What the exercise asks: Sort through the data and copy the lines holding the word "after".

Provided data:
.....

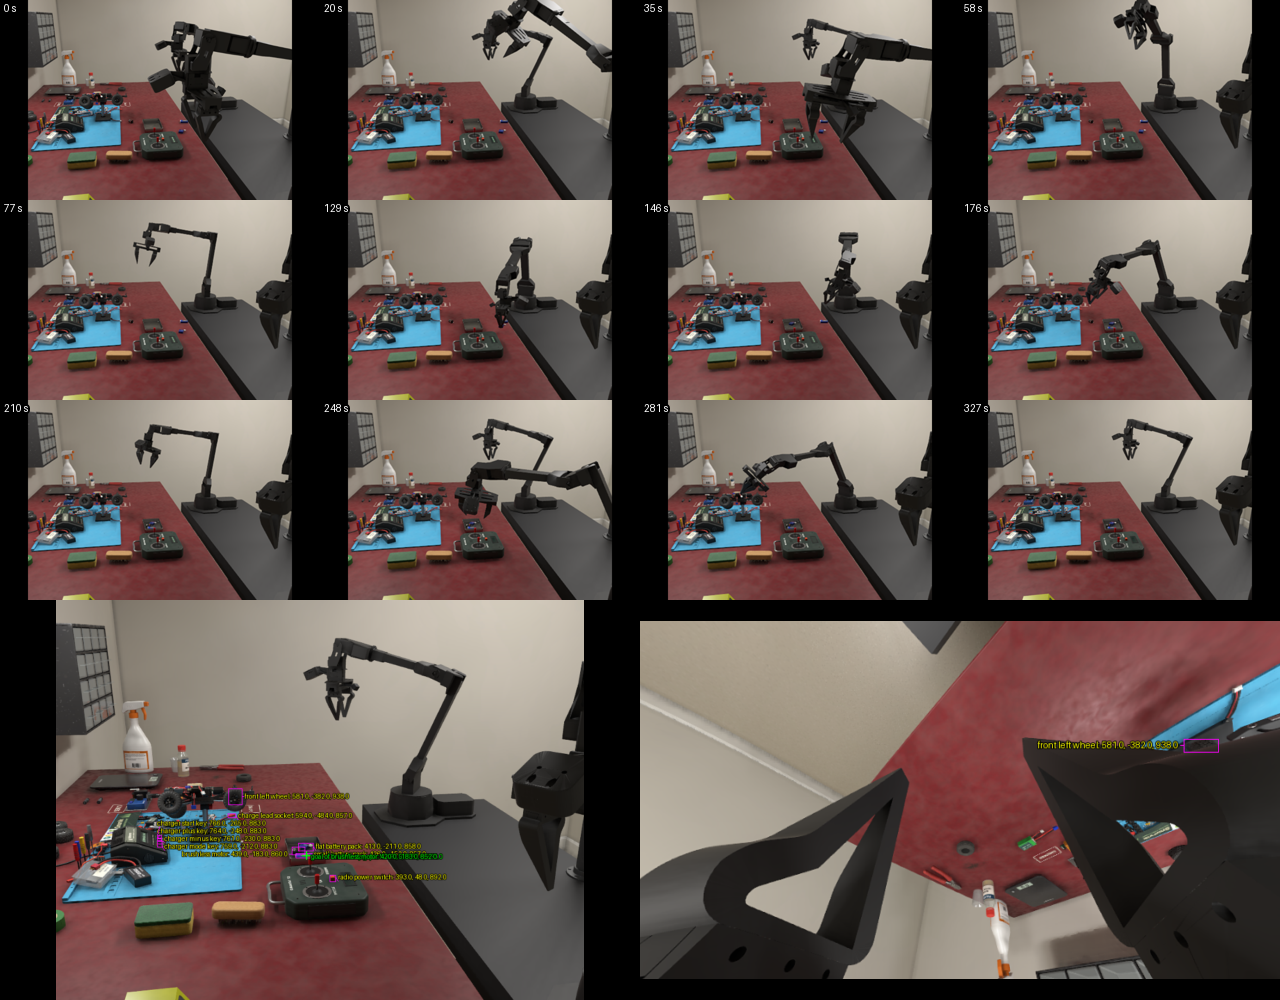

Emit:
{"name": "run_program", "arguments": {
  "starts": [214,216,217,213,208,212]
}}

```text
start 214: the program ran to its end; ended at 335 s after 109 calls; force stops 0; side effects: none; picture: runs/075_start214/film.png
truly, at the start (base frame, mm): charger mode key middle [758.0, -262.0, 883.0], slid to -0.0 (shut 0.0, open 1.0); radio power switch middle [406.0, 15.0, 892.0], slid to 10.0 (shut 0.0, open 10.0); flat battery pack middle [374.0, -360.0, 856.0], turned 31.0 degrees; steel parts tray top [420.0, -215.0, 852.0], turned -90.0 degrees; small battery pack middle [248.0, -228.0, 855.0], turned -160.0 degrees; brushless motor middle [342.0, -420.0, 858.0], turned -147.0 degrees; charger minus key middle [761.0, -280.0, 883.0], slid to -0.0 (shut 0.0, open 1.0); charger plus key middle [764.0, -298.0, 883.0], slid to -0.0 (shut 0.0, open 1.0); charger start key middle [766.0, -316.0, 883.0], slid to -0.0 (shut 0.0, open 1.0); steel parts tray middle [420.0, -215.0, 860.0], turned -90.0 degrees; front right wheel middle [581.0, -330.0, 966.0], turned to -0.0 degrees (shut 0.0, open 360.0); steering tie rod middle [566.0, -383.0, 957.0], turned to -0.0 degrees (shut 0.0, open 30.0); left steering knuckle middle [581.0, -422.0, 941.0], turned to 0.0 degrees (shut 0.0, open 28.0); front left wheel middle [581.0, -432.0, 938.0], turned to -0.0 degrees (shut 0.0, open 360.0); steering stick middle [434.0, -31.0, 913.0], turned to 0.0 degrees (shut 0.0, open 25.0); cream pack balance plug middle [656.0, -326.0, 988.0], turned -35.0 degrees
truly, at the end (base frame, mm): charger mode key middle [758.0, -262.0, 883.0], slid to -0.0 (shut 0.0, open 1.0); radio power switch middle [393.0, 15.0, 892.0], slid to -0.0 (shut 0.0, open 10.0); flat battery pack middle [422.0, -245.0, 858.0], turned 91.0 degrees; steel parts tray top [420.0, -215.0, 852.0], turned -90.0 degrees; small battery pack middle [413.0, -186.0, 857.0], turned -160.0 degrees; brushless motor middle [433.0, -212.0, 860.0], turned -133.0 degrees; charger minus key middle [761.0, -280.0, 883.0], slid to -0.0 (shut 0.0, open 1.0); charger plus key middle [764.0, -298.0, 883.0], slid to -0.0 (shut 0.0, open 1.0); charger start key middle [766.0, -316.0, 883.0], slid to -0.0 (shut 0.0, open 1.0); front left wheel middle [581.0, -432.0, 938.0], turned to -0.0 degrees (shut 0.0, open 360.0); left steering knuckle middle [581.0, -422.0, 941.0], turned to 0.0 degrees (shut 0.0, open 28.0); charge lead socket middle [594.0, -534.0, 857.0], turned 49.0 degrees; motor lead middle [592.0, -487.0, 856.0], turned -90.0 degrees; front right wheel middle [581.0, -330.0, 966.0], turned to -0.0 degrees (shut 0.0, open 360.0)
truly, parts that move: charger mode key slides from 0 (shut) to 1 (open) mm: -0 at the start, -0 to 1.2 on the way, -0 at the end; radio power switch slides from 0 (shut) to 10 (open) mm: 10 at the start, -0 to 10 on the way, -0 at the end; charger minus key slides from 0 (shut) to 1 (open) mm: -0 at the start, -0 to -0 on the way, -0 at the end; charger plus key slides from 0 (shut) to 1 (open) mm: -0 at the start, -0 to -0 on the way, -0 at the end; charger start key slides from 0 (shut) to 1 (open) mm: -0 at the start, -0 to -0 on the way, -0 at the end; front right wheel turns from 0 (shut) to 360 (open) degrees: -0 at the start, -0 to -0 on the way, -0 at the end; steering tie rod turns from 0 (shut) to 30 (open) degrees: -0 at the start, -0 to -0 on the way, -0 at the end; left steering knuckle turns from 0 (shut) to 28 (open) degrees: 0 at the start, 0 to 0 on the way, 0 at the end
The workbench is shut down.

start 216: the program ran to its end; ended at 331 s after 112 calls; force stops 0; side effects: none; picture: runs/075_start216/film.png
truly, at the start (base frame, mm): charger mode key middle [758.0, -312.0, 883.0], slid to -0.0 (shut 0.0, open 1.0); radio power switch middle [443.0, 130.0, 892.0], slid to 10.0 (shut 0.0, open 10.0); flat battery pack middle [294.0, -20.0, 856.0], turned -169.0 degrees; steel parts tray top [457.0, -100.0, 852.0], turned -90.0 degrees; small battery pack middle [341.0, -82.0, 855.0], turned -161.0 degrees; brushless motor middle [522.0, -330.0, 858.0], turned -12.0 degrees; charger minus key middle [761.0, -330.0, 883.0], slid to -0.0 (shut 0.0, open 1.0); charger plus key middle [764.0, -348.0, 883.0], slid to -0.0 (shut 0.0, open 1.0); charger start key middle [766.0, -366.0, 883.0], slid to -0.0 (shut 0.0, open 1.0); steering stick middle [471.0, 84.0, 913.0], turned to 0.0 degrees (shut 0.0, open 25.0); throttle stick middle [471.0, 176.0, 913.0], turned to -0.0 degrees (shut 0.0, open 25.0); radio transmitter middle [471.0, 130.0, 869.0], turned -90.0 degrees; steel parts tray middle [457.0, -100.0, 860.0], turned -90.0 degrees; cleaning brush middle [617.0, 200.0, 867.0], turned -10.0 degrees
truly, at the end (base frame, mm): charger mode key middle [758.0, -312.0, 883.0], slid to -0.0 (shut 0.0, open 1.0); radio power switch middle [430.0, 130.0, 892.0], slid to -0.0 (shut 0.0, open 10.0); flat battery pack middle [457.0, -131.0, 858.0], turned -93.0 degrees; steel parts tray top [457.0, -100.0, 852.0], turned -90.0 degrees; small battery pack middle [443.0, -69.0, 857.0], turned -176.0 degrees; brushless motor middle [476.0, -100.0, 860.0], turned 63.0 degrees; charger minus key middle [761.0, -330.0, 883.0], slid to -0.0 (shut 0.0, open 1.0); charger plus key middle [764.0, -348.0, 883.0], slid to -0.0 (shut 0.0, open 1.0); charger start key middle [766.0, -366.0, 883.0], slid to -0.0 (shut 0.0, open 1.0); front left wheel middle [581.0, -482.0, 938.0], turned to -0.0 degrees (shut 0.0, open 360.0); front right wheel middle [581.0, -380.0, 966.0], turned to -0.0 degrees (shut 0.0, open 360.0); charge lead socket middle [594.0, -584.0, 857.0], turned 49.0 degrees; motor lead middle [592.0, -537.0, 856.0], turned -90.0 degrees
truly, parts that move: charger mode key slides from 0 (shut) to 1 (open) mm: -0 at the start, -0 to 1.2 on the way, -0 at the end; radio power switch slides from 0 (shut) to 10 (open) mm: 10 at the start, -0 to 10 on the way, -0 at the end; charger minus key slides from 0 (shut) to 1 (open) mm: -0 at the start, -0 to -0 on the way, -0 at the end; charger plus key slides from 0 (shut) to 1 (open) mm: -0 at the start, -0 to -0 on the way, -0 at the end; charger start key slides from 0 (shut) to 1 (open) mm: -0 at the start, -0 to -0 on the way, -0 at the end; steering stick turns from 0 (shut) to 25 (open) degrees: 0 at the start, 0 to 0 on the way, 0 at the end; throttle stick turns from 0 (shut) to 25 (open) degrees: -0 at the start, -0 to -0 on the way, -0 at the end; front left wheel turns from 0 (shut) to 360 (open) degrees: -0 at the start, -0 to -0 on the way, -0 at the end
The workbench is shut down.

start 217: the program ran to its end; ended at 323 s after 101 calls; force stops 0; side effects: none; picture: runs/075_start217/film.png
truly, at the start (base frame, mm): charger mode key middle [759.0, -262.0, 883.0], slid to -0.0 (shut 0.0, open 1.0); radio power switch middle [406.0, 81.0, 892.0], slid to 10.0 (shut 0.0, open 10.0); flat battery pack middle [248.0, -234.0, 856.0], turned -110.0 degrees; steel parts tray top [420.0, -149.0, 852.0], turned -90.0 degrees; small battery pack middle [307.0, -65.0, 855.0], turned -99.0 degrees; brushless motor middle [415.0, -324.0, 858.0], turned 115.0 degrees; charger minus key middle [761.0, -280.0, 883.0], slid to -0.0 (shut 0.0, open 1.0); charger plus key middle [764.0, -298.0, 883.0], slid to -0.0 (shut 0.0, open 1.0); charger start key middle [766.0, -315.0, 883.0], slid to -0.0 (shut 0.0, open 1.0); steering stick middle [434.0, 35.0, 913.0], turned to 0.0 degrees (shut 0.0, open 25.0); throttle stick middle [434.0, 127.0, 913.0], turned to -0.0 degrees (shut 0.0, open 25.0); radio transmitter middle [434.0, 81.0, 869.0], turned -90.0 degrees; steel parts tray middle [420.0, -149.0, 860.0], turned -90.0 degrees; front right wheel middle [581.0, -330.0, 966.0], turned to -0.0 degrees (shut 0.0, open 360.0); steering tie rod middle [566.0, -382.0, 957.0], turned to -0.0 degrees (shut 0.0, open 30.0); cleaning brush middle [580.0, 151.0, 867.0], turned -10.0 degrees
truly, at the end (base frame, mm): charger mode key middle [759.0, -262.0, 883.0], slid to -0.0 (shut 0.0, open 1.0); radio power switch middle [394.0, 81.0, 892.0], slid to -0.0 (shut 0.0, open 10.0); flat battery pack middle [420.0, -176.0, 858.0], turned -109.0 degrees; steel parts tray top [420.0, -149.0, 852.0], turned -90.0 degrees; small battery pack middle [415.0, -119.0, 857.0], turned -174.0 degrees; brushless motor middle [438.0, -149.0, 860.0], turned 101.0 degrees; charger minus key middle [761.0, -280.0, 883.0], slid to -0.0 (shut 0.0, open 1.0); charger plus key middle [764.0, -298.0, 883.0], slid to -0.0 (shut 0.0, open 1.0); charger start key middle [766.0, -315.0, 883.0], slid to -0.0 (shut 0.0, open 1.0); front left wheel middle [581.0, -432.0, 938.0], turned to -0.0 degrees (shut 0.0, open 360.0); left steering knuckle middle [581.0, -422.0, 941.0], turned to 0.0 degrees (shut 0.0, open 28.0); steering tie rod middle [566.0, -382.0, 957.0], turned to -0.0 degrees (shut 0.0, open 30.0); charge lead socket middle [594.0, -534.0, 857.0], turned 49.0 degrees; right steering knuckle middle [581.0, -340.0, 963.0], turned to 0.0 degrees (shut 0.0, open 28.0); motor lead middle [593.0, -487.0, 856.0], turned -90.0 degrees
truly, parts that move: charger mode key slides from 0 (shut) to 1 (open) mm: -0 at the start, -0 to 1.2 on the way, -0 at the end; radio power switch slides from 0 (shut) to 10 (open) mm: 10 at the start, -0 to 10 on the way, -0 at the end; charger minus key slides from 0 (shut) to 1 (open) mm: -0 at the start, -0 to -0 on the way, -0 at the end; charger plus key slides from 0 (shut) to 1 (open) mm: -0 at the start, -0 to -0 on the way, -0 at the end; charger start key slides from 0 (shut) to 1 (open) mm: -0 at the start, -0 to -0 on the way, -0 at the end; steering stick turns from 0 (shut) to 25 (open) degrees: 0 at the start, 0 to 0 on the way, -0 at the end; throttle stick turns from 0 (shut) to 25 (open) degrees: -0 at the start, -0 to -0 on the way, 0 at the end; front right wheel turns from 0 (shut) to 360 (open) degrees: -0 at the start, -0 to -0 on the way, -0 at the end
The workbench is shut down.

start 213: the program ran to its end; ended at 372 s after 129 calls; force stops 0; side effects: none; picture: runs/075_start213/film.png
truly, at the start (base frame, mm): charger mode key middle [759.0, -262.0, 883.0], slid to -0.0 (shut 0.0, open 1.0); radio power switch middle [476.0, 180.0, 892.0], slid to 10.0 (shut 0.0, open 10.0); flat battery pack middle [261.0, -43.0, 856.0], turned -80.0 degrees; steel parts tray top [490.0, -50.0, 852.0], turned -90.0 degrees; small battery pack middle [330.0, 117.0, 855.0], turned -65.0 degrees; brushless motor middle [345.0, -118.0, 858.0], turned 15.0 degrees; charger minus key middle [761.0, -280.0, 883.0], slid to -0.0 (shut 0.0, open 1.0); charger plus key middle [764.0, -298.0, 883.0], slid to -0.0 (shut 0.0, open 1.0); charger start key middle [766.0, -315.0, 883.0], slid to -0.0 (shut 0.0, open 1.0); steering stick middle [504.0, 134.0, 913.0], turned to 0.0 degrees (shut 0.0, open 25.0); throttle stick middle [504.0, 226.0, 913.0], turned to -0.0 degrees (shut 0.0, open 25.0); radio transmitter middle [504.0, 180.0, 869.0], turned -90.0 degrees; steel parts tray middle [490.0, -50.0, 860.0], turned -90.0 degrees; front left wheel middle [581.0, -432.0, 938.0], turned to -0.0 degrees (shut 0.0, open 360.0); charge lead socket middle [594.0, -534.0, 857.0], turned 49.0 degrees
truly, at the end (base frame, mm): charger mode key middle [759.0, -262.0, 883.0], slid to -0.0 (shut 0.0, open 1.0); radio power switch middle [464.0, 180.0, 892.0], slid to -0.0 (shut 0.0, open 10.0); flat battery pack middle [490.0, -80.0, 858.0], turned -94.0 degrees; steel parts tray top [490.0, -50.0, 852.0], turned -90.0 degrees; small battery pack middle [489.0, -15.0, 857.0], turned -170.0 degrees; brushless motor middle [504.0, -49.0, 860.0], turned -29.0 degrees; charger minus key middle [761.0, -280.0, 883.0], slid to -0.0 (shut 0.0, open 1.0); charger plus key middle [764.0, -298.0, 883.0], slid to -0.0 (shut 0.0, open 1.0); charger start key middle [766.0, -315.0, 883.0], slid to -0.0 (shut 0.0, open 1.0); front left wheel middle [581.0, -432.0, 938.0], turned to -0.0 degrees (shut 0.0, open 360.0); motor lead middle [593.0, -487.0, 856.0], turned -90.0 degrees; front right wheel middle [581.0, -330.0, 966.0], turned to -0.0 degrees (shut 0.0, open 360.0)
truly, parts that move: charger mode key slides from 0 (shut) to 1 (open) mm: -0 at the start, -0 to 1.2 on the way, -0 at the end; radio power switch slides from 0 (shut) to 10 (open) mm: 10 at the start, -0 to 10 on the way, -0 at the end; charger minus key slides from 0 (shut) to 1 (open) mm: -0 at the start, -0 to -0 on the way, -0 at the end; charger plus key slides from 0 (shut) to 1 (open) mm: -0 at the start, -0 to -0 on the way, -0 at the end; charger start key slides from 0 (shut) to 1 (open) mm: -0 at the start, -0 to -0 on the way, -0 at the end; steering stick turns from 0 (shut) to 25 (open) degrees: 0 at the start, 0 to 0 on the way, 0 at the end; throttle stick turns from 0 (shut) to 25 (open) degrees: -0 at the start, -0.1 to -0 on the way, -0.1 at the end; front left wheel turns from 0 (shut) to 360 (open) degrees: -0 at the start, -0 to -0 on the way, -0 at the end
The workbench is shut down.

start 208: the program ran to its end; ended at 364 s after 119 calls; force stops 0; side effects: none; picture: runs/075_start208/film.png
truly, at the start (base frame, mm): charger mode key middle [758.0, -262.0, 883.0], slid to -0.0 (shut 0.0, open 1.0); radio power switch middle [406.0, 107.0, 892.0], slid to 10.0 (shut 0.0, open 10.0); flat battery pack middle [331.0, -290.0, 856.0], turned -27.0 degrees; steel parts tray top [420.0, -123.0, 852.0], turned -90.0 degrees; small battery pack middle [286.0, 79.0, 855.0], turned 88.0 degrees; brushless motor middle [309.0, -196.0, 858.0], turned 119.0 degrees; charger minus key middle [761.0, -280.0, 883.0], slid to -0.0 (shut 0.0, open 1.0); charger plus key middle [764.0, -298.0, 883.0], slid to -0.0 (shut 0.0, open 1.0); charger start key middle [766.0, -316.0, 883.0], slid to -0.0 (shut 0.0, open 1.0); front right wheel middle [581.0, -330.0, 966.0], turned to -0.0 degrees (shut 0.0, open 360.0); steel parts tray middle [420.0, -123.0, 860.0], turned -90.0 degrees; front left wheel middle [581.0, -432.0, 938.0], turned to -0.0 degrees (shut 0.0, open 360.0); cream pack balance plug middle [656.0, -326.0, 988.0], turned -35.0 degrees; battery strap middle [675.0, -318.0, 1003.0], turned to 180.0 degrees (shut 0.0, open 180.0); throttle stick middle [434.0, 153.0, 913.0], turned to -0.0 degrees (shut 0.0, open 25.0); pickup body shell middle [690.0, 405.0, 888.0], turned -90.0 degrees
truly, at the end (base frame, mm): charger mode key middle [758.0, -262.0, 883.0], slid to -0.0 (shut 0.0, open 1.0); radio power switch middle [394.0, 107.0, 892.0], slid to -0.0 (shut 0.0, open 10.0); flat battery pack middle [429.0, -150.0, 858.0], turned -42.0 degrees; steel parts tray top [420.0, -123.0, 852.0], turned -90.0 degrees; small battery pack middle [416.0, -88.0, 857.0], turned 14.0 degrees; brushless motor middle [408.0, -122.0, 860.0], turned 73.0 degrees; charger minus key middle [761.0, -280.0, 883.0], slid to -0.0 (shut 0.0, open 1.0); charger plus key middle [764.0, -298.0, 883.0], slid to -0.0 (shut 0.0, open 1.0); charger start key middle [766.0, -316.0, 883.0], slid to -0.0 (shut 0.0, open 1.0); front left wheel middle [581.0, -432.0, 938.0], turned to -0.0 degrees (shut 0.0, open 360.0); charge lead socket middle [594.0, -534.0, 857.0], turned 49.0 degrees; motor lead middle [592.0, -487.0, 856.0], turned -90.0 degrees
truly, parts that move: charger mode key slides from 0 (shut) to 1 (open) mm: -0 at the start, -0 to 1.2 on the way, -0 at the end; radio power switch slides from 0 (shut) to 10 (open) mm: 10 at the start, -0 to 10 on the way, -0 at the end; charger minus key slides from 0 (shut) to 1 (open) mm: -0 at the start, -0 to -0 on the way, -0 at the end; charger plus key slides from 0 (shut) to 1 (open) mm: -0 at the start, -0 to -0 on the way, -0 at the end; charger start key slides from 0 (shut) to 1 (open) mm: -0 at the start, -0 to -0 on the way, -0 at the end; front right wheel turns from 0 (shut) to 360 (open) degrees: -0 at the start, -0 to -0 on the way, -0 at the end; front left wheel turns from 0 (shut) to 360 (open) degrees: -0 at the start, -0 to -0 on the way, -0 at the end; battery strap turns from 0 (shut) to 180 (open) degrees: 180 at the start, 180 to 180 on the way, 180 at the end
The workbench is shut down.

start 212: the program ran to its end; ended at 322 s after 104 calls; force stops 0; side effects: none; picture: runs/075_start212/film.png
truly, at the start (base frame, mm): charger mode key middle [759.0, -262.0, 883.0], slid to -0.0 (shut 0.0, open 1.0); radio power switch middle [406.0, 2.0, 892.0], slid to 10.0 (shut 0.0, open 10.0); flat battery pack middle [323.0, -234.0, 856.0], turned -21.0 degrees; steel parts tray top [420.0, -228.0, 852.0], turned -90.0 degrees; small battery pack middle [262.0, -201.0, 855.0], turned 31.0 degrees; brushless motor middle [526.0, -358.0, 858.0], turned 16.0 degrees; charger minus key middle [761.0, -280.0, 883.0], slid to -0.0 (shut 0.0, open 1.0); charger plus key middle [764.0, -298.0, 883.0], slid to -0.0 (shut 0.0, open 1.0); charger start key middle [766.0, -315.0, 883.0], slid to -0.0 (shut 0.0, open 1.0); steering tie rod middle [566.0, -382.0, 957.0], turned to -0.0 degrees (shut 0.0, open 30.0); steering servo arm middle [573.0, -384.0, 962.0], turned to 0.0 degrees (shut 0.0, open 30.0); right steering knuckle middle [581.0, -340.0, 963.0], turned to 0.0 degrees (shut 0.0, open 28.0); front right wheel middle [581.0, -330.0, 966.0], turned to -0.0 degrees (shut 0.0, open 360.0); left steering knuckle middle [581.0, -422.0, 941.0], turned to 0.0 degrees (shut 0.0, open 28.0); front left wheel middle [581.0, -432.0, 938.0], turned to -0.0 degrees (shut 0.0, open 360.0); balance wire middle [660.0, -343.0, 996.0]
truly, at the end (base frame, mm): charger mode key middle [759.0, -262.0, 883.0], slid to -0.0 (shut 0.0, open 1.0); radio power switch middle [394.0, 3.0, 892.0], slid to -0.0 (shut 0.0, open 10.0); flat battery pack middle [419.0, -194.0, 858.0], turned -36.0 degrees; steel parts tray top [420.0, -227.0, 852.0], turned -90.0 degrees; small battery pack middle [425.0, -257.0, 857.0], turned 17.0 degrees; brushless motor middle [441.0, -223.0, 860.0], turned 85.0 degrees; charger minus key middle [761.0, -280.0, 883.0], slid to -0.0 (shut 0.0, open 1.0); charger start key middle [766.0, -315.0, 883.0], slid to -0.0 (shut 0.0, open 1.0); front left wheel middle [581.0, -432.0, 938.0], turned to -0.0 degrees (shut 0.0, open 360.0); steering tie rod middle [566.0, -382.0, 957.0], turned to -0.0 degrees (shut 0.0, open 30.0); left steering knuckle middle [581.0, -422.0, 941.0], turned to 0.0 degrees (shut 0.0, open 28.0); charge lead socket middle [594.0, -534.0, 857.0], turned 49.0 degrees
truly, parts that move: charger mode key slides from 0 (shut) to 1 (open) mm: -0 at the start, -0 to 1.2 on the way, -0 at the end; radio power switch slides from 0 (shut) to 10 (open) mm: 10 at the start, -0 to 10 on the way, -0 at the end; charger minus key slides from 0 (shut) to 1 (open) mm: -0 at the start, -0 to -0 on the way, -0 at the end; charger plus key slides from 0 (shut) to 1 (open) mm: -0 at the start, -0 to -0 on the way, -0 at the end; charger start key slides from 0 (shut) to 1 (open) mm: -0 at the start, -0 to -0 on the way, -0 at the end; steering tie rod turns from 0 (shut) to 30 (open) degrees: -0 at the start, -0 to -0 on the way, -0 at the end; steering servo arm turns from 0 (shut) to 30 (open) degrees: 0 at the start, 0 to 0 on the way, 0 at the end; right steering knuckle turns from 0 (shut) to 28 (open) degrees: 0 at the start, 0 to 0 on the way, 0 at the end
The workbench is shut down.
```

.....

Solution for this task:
start 214: the program ran to its end; ended at 335 s after 109 calls; force stops 0; side effects: none; picture: runs/075_start214/film.png
start 216: the program ran to its end; ended at 331 s after 112 calls; force stops 0; side effects: none; picture: runs/075_start216/film.png
start 217: the program ran to its end; ended at 323 s after 101 calls; force stops 0; side effects: none; picture: runs/075_start217/film.png
start 213: the program ran to its end; ended at 372 s after 129 calls; force stops 0; side effects: none; picture: runs/075_start213/film.png
start 208: the program ran to its end; ended at 364 s after 119 calls; force stops 0; side effects: none; picture: runs/075_start208/film.png
start 212: the program ran to its end; ended at 322 s after 104 calls; force stops 0; side effects: none; picture: runs/075_start212/film.png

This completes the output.